Don McCree : So, just in general, as I think — there’s a lot of focus on shared national credits. Actually, when we came through the exam this year, we had more upgrades than we had downgrades. So we didn’t have any forced charge-offs in terms of our shared national credit book. We’ve been taking our participations down as part of our BSO exercise. We’ve there about 10 basis points — 10% lower than they were a couple of quarters ago. I think there’s a lot of focus on shared national credit. We treat participations or share of national credit deals exactly as we treat every other credit extension. So one, it has to return people think about it as hanging paper and then deploying loans and not returning. We go through the exact same process, whether we’re participating or leading a transaction or a sole lender.

And then also, we do full credit analysis of every single extension that we make, whether it be shared national credit extension or not. So our SNC book doesn’t perform any worse than any other book that we have in the bank. And actually, in some cases, it’s larger credits, so they might perform marginally better than some of the middle market assets that we have on the book over time.

Brendan Coughlin: Yes. And I think just as part of BSO, as Bruce said, as part of BSO in general, we’re kind of looking at the total relationship returns. And if we went into credit as a participant thinking we can kind of move left and become a more important bank, that’s not panning out. We’re not getting the cross-sell we anticipated, then we’re extricating ourselves at the next available opportunity. So I think you’ll continue to see that trend.

Don McCree: Yes. And let me just pick up on that. Just in the last quarter, back to the loan growth question, we had about $900 million front book loan originations, offset by about $1.6 billion of BSO activity. So we’re really churning the book towards full relationship credits and away from some of those participations that Bruce mentioned. And I think a lot of the competition is doing exactly the same thing. We see people supporting their lead bank relationships and moving away from more speculative future opportunities.

Peter Winter : Got it. And then — just can you just provide a little bit more color maybe on the deposit repricing and migration and how you see it playing out with a longer — higher for longer rates just impacting the deposit pricing pressures?

John Woods : Yes, I’ll go and handle that. I mean, I’d say, first off, I mean, I think when you look at our performance from a deposit beta standpoint, we feel like we’re basically in the pack with what you’re seeing across the industry, which is a really positive results compared to where we were last cycle, which is part of the ongoing investments we’ve been making in primacy and product capabilities and delivering the entire bank for our customers. So we’re really kind of pleased to see where we — how things are playing out cycle to date. That said, we still are — and frankly, when you look at the overall metric of noninterest-bearing to overall deposits were around 22%. That’s basically back to where we were pre-pandemic.

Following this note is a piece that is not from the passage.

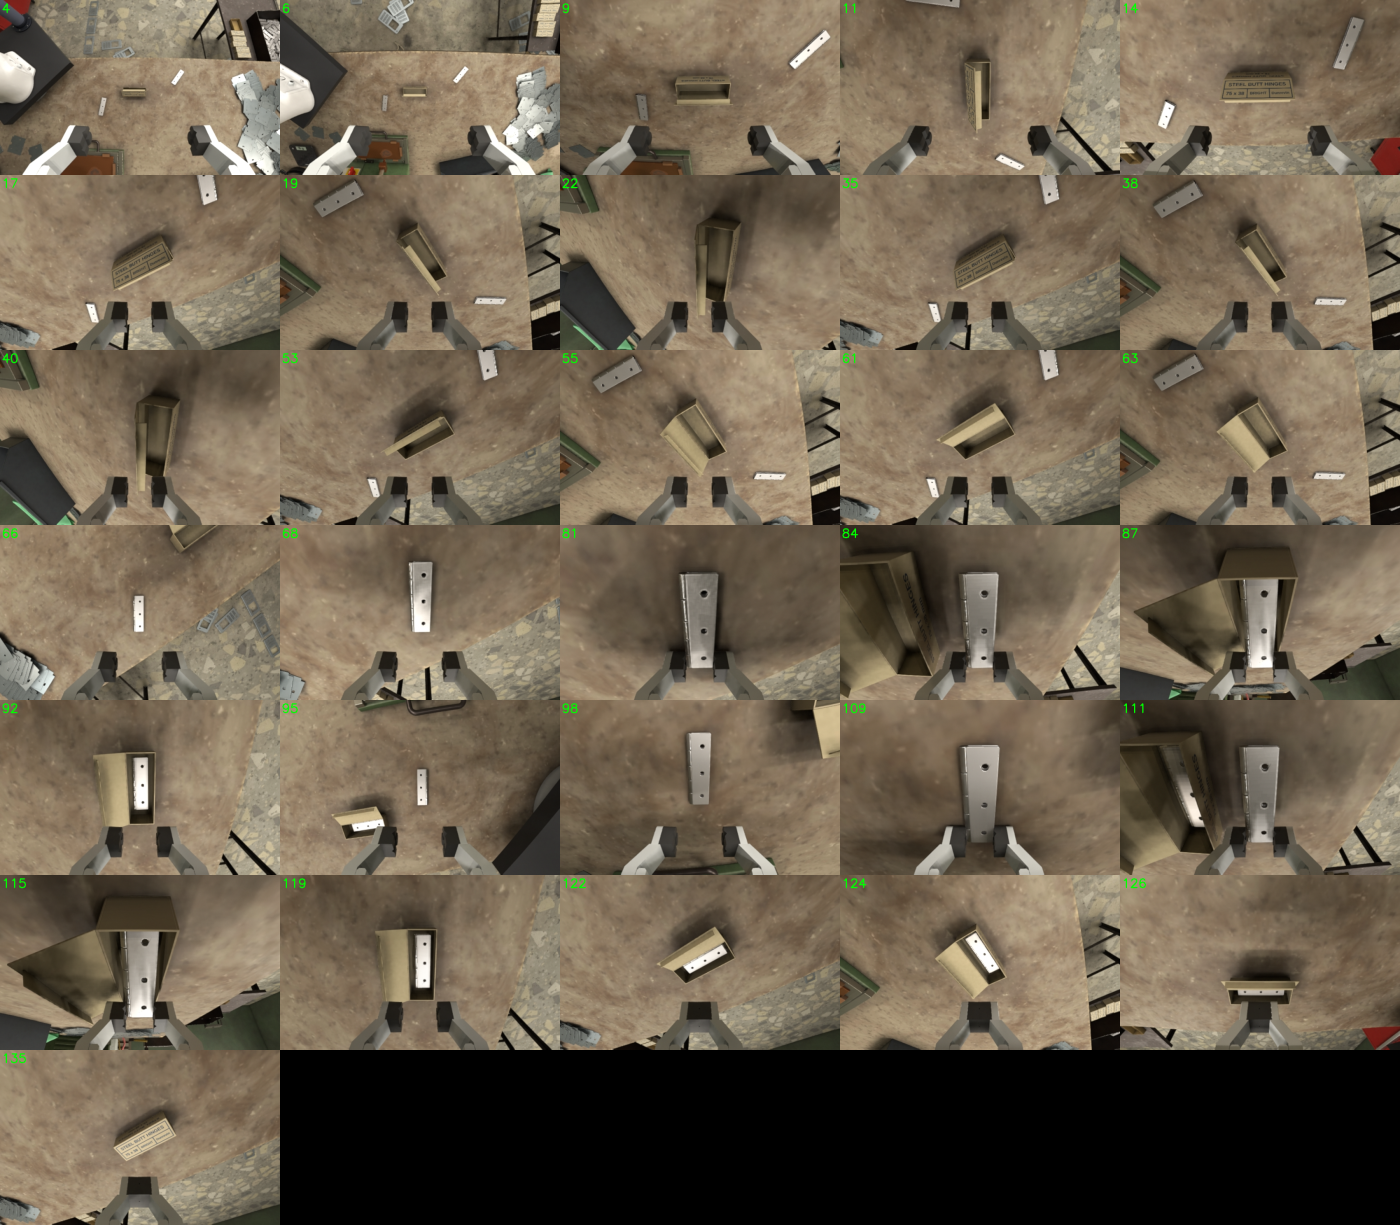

We’ve seen a decelerating migration out of noninterest-bearing into interest-bearing and seeing decelerating migration even inside of the interest-bearing book. Nevertheless, it’s getting smaller every quarter. We would expect to see that really dissipating over the coming quarter or two and that’s really what you see when you get late in the cycle and the Fed’s on hold. So feeling very good about that trajectory.

Bruce Van Saun: Yes. Maybe, Brendan, do you track very carefully how we’re doing versus peers and some of our strategies to continue to maintain that low-cost focus. So maybe you can add some additional color.